Мама улыбнулась и спокойно продолжала:
- Еремей тогда в парнях ходил. Жениться как раз собирался. А женитьбы-то и не получилось. Отца его раскулачили и в Сибирь сослали. А Серафима, мать-то Еремея, тут возле нас в пристроечке жила. Недолго, верно. Умерла вскорости в одночасье.
- От горя?
- Знамо, от горя. Еремей возвратился в деревню незадолго перед войной. Дикий, нелюдимый. Пройдет, бывало, и головы не подымет. Мы в ту пору в их дому уже не жили. Колхоз нам новую избу срубил. А в еремеевском - правление было. Еремей перестроил баню под горой и жил в ней.
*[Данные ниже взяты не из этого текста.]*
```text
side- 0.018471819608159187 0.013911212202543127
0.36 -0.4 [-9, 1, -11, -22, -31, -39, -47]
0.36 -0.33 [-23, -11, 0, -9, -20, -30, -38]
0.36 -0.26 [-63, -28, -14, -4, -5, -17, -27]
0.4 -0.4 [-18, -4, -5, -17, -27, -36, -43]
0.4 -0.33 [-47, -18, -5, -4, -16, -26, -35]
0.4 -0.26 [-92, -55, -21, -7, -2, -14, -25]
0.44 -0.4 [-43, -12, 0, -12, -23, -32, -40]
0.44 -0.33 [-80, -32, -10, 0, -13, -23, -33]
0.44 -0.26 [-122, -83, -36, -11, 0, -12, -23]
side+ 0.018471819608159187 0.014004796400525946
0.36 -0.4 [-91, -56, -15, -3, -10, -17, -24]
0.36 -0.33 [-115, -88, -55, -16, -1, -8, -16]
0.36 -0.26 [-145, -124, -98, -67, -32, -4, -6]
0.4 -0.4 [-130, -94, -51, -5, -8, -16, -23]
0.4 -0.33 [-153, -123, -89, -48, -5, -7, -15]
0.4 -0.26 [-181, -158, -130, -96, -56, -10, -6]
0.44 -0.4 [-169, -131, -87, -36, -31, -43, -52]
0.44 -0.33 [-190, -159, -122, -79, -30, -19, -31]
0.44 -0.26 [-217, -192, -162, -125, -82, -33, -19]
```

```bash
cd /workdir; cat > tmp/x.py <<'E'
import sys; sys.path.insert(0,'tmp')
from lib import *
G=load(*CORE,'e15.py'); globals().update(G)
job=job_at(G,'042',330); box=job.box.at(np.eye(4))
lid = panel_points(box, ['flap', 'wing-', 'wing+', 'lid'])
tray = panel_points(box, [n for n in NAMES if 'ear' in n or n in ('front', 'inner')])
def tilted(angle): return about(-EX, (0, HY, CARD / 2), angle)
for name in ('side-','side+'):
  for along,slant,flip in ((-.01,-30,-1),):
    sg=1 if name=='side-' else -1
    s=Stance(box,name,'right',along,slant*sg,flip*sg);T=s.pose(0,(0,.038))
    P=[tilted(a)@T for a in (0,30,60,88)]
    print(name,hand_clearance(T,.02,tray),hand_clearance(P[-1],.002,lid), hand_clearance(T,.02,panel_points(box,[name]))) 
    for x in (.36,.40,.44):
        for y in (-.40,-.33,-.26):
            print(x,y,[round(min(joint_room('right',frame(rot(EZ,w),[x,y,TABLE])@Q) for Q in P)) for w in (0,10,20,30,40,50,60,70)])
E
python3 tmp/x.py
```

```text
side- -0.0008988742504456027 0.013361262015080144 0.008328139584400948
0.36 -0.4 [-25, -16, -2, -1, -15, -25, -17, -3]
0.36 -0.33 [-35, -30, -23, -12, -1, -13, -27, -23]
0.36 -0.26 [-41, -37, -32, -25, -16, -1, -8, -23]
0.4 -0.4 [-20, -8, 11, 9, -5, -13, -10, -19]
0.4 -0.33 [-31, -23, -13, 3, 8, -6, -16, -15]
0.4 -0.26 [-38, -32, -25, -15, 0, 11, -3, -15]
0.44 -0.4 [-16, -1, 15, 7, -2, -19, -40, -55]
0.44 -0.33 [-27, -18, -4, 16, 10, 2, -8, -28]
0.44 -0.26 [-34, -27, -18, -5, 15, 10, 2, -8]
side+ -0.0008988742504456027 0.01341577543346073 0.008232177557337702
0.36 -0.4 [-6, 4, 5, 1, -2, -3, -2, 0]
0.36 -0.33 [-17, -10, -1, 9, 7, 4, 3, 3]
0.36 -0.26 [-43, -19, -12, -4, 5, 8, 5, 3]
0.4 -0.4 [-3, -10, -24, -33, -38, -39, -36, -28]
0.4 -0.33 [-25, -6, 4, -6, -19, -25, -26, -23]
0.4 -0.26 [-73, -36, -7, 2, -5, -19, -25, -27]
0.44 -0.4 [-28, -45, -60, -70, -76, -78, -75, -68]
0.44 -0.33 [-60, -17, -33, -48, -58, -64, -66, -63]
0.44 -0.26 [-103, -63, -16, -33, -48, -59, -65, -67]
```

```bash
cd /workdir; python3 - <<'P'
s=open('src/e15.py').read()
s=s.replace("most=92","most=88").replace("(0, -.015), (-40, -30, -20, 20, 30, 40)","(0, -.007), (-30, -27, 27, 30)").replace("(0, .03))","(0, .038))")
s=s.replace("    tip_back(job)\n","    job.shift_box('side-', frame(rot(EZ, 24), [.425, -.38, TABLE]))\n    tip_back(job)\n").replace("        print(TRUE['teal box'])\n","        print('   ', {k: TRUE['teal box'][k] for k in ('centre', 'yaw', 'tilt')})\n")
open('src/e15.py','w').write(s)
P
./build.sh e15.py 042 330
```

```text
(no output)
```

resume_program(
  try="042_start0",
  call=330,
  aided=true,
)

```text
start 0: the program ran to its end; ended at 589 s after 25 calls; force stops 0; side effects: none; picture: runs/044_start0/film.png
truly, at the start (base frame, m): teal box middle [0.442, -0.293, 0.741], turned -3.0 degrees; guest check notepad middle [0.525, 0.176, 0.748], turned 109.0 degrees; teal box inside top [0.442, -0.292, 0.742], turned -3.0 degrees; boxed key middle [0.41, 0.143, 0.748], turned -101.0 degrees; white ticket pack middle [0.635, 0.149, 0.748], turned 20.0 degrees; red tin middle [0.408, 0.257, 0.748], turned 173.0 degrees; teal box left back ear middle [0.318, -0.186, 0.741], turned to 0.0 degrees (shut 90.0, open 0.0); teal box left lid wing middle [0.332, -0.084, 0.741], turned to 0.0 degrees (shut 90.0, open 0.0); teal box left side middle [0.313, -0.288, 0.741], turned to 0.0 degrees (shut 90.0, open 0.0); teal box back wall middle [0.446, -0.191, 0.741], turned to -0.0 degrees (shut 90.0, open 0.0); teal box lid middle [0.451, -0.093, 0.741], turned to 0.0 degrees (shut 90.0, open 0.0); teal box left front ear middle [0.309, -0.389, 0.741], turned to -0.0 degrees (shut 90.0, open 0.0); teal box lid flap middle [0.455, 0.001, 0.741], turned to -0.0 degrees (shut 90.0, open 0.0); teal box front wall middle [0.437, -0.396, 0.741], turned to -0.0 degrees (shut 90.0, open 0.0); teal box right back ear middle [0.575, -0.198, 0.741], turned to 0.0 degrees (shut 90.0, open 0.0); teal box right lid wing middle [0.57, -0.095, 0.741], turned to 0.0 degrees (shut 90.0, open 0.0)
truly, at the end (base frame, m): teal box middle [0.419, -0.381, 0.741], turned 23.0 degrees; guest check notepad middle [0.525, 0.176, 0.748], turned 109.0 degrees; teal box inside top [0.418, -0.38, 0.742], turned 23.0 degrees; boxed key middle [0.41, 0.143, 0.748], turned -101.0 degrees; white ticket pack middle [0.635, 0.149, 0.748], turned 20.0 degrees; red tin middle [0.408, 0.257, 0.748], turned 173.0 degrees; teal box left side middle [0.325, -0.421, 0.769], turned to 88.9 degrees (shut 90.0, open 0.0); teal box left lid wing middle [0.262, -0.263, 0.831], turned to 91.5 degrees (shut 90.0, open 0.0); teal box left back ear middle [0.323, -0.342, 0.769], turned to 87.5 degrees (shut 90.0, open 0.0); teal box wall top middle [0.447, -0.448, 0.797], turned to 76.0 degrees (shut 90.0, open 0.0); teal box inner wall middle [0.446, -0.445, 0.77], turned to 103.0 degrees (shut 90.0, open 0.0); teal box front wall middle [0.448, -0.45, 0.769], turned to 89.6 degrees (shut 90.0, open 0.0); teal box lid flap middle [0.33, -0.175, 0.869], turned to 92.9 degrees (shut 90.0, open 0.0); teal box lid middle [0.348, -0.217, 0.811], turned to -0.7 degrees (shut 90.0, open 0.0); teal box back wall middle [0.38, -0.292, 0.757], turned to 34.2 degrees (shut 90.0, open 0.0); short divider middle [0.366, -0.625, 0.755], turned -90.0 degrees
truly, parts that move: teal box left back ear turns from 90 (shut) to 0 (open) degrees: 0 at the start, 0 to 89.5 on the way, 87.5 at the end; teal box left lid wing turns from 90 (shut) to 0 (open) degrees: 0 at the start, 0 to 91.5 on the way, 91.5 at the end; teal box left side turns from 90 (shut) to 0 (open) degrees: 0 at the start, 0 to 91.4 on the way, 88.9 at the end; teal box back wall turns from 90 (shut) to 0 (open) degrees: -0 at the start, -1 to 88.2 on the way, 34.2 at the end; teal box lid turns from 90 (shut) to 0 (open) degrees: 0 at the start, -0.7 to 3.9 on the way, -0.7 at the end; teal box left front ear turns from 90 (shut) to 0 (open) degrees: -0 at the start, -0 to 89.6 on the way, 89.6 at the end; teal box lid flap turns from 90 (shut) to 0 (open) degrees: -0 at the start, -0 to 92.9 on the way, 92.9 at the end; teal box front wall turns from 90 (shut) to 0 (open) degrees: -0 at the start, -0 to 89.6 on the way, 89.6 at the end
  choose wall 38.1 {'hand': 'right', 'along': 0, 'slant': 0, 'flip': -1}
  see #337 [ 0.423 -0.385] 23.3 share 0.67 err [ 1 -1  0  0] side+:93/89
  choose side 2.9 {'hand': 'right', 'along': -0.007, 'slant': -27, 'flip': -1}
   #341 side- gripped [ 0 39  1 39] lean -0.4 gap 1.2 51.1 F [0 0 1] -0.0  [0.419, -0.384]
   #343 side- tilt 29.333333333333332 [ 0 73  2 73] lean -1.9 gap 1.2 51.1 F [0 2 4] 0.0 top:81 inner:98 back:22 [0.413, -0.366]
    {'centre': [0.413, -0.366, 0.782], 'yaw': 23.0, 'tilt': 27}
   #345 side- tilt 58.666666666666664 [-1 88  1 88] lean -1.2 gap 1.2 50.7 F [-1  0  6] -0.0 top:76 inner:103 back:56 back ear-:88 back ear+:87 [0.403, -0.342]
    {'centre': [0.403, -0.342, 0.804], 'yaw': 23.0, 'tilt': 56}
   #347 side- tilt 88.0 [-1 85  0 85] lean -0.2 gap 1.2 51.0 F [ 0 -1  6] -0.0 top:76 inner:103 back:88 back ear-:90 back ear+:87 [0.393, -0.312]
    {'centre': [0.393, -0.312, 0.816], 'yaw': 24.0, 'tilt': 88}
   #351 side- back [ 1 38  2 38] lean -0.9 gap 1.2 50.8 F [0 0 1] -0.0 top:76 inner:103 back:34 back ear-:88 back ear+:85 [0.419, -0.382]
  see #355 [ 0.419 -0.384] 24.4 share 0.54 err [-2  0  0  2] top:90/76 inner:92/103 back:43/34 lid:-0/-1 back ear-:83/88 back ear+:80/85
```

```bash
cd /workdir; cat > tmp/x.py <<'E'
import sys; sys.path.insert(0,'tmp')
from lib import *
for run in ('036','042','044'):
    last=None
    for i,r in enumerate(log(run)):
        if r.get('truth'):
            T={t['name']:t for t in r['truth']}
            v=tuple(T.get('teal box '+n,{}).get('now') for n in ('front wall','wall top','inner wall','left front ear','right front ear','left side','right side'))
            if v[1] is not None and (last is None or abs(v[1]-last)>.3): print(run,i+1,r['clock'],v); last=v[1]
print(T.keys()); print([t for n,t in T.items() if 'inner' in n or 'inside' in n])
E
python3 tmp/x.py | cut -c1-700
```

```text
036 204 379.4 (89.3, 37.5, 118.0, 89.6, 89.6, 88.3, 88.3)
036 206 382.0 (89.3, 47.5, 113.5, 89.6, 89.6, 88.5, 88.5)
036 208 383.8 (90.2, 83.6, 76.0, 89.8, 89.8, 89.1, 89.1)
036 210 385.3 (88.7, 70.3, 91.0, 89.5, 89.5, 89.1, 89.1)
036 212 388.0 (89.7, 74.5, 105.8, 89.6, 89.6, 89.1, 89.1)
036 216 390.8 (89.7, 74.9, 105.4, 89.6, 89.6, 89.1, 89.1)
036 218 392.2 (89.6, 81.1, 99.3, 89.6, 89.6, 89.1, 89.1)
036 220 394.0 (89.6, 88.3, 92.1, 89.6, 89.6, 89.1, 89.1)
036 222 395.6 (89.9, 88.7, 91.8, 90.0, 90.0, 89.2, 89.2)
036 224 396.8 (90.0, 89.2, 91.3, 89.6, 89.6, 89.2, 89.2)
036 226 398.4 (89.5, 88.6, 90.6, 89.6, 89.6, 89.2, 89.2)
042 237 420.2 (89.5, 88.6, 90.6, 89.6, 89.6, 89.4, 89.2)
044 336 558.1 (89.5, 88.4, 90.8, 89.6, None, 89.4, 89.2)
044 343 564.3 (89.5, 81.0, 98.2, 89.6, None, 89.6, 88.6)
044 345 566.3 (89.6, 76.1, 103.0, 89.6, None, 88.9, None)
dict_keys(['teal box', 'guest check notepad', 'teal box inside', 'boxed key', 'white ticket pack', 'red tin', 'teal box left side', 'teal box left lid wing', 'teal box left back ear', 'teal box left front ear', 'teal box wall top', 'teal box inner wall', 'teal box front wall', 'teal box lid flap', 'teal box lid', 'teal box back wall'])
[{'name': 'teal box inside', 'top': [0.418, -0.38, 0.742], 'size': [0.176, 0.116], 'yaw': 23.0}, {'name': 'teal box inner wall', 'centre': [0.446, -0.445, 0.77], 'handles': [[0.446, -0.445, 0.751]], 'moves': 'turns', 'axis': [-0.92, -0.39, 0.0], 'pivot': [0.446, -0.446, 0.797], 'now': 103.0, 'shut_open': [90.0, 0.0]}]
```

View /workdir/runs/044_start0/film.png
Мама умолкла. В ее торопливых руках шеберстел сухой лук. Мишка с Сергунькой спали. Нюрка продолжала читать:
- "С-ска-за-л царь на-ро-ду: бу-де-те жи-ть хо-ро-шо. И о-пя-ть об-ма-нул ца-рь на-ро-д. И..."
По деревне прогромыхала телега. Нюрка захлопнула книгу, повернулась легла на живот. Я тронула маму за рукав:
- Мам, рассказывай.
- Дальше, дочка, война началась. В июне отца на фронт забрали, а по осени в нашей деревне немцы хозяйничали.
- Ох, наверно, и страшно было?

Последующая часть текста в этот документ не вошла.